Implementation of the Affordable Care Act will gain speed in 2014, extending health coverage to as many as half a million Arizonans. What kinds of new models of care delivery will be necessary to meet the new demand? How can the universities most effectively educate the health professionals who will be needed and how do we keep them in Arizona, especially in our rural and underserved areas? How will we maintain and continue to improve health care quality while holding health care inflation in check? What role will wireless technologies and informatics play in the new paradigm?
As you might expect, the Colton House Roundtable participants voiced diverse answers to these questions. Yet all agreed that only through improved collaboration will we be able to meet the challenge of the Affordable Care Act.
Eileen Klein, president of the Arizona Board of Regents, noted the critical role that Arizona’s universities must play in improving the state’s health care system. Toward this end I will be working with President Klein and one representative each from ASU and UA to encourage some of the very partnerships that the Colton House Roundtable participants identified. Our first step will be a series of forums beginning in the fall that will bring university experts together with health authorities in the private and public sectors to chart a way forward.

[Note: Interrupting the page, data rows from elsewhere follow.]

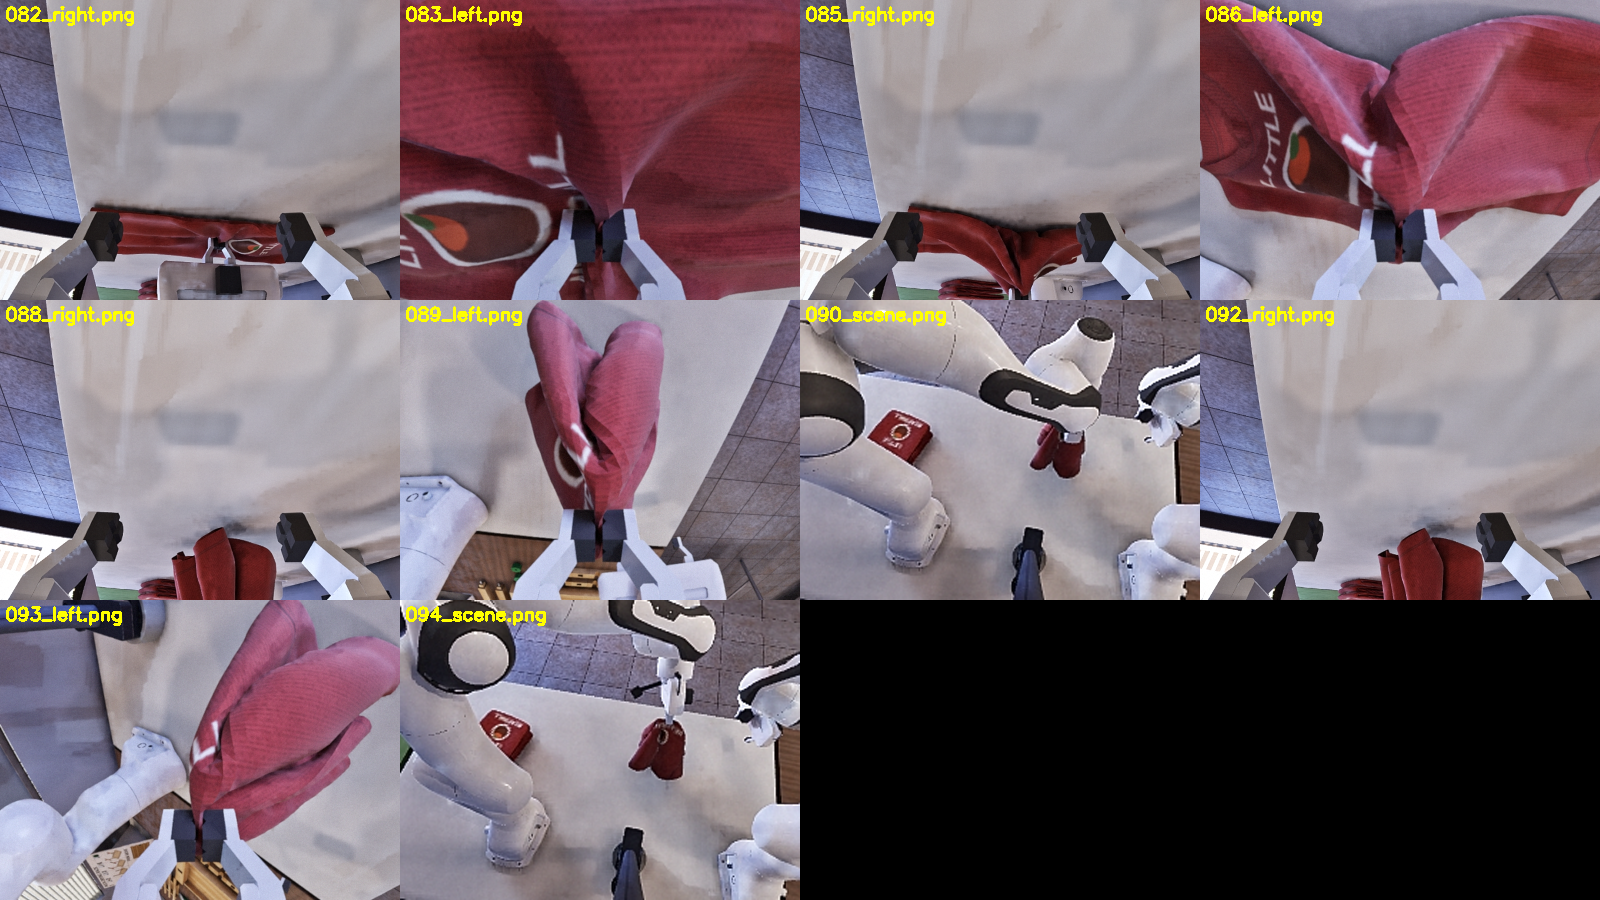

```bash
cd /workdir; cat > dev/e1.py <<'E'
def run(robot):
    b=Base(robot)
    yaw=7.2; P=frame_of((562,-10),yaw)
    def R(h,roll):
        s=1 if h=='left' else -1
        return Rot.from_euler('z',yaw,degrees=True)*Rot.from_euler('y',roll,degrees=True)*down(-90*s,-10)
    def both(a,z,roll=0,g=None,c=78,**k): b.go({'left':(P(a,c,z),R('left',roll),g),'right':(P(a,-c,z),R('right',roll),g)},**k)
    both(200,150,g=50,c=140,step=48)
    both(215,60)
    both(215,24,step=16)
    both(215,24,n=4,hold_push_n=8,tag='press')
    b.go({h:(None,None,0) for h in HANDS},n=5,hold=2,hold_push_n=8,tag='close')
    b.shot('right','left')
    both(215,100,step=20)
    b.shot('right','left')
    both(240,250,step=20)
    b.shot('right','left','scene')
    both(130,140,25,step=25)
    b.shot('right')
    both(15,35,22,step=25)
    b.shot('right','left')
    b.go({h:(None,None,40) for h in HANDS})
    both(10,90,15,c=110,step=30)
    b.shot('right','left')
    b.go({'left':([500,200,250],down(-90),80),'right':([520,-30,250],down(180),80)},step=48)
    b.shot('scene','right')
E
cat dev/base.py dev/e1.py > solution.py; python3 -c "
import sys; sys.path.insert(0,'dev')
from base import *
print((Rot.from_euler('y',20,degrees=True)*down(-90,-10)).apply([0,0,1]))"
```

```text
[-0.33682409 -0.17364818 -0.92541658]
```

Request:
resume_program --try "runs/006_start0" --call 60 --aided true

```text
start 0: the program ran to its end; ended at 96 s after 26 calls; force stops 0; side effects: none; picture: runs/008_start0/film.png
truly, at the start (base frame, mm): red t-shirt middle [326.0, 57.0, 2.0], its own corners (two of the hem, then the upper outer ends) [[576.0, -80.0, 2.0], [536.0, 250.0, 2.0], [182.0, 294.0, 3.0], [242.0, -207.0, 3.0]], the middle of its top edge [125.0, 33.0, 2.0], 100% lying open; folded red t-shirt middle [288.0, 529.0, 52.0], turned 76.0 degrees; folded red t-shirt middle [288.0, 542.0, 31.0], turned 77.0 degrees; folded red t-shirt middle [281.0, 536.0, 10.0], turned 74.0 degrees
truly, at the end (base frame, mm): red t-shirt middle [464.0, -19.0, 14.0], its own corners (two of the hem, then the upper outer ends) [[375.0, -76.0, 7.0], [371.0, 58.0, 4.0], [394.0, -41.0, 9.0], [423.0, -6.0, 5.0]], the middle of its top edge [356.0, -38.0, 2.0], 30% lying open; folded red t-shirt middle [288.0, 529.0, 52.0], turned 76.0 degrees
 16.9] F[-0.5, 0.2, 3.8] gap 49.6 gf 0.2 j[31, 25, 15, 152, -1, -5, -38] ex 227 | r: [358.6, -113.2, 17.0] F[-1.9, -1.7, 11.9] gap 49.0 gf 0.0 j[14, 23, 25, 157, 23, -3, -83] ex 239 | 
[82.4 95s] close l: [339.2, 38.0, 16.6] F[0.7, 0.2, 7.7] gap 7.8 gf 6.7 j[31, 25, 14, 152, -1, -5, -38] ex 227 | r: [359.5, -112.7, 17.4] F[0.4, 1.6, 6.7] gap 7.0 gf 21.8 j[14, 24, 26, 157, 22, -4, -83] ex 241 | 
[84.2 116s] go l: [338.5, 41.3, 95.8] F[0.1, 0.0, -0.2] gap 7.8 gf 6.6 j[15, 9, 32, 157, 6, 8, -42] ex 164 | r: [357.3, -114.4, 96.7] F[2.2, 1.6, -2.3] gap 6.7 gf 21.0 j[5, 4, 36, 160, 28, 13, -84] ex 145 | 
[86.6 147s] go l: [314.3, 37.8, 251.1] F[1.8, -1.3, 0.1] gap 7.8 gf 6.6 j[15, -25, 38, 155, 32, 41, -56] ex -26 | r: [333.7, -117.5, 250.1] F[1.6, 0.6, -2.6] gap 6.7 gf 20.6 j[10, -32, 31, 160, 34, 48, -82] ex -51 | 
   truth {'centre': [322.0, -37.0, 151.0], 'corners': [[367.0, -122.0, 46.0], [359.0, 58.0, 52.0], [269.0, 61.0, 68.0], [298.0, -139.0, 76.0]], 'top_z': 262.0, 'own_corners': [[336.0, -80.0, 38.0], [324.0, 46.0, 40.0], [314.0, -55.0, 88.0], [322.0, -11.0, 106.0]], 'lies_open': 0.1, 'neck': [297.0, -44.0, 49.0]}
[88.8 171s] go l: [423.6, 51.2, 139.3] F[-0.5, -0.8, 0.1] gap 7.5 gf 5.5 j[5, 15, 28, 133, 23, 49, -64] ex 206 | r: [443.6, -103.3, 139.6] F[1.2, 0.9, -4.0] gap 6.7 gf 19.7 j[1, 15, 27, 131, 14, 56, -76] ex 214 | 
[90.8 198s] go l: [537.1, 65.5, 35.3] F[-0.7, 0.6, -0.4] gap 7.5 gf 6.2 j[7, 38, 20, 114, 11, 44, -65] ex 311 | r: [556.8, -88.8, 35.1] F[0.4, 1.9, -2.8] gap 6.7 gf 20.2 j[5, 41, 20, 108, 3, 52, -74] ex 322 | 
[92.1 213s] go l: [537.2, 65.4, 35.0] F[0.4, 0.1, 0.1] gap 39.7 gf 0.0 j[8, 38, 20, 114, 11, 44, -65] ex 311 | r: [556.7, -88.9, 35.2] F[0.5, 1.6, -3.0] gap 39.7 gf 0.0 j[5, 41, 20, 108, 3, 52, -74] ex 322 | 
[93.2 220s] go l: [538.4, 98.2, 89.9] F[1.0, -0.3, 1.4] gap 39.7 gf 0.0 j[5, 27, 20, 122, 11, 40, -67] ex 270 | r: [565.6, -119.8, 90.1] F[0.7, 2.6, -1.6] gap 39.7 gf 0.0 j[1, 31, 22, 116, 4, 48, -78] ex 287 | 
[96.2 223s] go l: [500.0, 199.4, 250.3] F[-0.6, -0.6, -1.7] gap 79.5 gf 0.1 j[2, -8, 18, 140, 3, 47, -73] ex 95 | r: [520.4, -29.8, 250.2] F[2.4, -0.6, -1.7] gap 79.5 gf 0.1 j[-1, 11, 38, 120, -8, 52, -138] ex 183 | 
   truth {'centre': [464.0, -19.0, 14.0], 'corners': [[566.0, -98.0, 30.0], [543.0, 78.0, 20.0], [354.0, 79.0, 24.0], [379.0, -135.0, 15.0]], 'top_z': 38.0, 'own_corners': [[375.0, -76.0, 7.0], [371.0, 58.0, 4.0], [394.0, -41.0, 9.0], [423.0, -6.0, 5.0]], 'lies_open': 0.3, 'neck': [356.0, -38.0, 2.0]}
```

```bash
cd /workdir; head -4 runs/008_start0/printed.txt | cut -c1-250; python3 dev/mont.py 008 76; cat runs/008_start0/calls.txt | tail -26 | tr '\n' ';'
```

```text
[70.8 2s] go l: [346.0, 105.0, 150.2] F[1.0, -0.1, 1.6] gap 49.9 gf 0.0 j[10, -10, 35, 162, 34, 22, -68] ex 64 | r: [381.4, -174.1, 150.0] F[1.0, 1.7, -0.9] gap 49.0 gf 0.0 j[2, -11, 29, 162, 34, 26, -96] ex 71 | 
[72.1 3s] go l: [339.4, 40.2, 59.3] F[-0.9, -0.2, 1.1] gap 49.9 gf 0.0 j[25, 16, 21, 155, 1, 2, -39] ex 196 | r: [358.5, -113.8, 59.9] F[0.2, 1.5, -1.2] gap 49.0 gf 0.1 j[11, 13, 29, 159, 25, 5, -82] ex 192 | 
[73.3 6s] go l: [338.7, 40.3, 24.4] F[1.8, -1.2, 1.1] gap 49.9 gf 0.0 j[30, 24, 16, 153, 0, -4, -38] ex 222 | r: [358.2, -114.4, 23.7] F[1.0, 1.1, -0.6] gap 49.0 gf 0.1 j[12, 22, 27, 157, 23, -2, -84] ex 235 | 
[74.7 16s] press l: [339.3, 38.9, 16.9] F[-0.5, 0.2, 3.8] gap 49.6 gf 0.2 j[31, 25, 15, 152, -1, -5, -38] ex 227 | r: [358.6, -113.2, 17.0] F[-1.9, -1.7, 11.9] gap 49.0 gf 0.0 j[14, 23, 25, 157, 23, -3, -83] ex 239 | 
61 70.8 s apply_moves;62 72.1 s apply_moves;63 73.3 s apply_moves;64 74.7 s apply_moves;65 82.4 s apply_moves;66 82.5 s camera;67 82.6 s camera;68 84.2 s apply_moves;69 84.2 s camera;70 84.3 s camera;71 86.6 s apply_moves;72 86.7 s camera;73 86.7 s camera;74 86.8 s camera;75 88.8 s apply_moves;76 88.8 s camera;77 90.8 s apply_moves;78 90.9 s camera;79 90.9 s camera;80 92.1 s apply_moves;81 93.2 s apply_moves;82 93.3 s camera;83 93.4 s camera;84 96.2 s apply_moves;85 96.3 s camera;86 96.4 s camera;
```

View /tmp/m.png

For example, there is wide consensus that all patients—and especially those who suffer from chronic conditions—benefit greatly from coordinated primary care that is delivered by integrated teams of health professionals. The universities must do a better job at training our health professions and medical students to work effectively in such teams. Insurers should reimburse appropriately for the improved outcomes that integrated care achieves, and government agencies should provide the context—through public health and other measures—to encourage individual health responsibility and population health.
To my eyes, Arizona health leaders have the will. It is a matter of creating the partnerships we need to succeed.